La salle en mars

 

 

 

« Y A UN CONTRÔLE ? »

 

Comme à chaque cours depuis le début de l’année (soit tout de même six mois), j’ai procédé à la distribution des documents avant leur arrivée, afin de gagner du temps et d’éviter le désordre qui accompagne en général ces moments fastidieux ; et comme à chaque fois, entrant dans la classe et découvrant les feuilles qui les attendent, ils s’exclament en roulant les yeux à la manière des acteurs du cinéma muet : « Y a un contrôle ? »

Je ne donne jamais de contrôle surprise, et je ne suis pas sûr qu’eux-mêmes y croient vraiment.
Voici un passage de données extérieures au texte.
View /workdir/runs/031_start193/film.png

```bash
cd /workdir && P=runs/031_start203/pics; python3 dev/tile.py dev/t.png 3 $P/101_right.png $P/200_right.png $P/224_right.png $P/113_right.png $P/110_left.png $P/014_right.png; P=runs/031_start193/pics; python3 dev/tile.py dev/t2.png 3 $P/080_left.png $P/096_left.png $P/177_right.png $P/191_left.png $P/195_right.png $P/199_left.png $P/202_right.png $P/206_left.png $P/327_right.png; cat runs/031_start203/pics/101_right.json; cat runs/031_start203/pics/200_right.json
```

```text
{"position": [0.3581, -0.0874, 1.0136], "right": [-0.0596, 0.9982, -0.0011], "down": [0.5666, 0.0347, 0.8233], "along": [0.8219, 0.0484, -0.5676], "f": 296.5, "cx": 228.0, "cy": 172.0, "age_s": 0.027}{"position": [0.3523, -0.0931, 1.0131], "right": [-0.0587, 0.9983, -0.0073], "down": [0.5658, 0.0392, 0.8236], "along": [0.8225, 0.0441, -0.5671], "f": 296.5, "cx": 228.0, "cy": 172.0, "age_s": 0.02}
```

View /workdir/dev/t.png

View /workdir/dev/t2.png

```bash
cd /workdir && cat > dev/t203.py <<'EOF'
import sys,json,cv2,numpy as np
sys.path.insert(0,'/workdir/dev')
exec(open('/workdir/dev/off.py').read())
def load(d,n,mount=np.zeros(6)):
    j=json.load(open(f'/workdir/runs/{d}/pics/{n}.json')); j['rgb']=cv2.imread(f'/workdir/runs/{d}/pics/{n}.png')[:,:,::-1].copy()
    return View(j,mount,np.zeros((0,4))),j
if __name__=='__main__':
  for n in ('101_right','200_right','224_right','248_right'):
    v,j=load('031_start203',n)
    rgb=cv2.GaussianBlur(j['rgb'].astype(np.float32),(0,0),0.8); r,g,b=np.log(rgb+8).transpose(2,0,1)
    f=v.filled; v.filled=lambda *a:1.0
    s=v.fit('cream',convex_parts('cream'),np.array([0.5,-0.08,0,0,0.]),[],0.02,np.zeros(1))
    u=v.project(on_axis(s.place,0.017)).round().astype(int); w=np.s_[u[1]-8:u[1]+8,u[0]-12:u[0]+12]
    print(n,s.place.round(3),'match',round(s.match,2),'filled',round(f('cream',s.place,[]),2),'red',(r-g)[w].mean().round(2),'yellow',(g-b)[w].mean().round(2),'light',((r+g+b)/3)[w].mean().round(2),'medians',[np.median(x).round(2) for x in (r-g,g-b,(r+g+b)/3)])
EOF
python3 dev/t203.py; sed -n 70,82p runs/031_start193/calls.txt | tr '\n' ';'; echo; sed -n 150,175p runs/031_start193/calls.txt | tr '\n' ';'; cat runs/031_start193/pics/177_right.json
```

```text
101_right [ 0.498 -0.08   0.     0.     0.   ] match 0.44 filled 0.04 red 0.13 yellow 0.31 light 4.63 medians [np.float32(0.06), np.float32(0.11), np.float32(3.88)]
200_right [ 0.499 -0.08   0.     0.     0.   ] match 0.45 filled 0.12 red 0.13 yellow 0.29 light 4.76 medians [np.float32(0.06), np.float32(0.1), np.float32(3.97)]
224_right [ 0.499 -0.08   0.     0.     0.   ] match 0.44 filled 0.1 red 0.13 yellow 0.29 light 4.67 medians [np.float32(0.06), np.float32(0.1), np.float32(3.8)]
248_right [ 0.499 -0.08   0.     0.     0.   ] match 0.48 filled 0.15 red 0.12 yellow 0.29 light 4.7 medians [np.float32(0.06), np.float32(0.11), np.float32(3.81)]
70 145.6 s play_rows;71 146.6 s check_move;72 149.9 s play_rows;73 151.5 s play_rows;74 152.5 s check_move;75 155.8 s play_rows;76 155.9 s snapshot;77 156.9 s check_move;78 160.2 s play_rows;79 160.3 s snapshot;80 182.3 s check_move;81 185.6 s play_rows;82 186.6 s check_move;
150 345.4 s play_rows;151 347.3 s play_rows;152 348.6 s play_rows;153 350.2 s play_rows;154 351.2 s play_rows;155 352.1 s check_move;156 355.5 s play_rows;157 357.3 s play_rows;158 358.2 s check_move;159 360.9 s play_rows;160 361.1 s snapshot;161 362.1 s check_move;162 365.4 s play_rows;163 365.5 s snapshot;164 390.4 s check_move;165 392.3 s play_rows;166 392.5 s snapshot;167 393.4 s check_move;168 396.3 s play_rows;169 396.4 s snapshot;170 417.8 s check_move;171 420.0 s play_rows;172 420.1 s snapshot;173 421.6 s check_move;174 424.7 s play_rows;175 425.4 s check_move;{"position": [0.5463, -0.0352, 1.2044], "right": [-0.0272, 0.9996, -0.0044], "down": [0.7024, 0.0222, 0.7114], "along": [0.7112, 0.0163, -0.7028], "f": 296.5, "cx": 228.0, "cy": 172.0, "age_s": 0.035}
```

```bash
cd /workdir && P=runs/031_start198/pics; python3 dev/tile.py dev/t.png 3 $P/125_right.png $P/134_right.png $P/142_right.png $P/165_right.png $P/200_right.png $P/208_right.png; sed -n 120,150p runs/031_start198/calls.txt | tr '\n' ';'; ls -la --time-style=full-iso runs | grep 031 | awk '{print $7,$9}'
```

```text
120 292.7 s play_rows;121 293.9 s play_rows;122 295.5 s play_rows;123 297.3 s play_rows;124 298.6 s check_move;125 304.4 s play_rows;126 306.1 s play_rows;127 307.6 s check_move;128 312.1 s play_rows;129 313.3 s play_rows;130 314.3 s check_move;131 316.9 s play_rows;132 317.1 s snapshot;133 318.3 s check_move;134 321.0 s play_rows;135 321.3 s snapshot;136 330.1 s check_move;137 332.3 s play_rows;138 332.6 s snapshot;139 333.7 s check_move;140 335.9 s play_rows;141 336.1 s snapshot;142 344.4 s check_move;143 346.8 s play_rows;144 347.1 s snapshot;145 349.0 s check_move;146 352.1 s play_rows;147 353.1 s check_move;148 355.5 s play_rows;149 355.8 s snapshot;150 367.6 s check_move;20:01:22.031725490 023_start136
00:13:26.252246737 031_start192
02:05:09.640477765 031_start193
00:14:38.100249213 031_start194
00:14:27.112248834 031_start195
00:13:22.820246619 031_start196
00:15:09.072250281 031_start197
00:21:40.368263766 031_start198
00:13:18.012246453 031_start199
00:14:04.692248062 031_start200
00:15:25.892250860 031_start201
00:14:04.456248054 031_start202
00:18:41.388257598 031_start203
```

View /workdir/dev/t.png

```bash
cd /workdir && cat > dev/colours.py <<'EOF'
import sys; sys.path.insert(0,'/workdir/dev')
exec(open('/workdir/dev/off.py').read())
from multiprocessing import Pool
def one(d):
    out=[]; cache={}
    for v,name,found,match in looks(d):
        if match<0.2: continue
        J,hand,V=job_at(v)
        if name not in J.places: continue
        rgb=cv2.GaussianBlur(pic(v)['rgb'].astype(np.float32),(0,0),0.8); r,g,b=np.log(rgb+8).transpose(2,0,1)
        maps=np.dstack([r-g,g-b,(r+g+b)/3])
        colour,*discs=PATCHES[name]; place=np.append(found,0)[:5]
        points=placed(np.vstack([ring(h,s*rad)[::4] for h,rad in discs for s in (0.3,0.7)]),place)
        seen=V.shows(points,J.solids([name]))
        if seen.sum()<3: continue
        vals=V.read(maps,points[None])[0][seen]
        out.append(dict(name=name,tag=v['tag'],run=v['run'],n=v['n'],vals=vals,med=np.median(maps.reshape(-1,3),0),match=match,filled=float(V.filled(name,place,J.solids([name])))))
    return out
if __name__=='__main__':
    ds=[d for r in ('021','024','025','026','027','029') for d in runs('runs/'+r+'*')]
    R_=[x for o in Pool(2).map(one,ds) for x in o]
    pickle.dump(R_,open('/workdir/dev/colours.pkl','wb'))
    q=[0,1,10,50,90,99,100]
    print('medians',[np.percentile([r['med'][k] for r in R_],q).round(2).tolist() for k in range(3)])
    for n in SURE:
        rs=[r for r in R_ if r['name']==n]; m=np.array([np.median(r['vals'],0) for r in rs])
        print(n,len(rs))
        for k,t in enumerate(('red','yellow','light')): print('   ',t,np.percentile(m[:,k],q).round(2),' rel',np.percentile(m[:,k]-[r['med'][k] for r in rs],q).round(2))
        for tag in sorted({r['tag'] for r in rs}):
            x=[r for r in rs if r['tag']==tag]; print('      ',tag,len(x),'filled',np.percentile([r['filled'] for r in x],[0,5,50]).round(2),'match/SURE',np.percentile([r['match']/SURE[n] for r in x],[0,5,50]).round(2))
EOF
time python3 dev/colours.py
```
Ce n’est sans doute qu’un jeu pour faire peur à plus crédules qu’eux, une façon de mettre en scène un réflexe conditionné, ou bien l’irrépressible expression d’une peur ancestrale comparable à celle du loup, de la nuit,  de la piqûre, de l’araignée ; un élève qui voit une araignée sur un mur en classe, surtout si c’est une fille, se doit de crier même s’il n’a pas du tout peur des araignées…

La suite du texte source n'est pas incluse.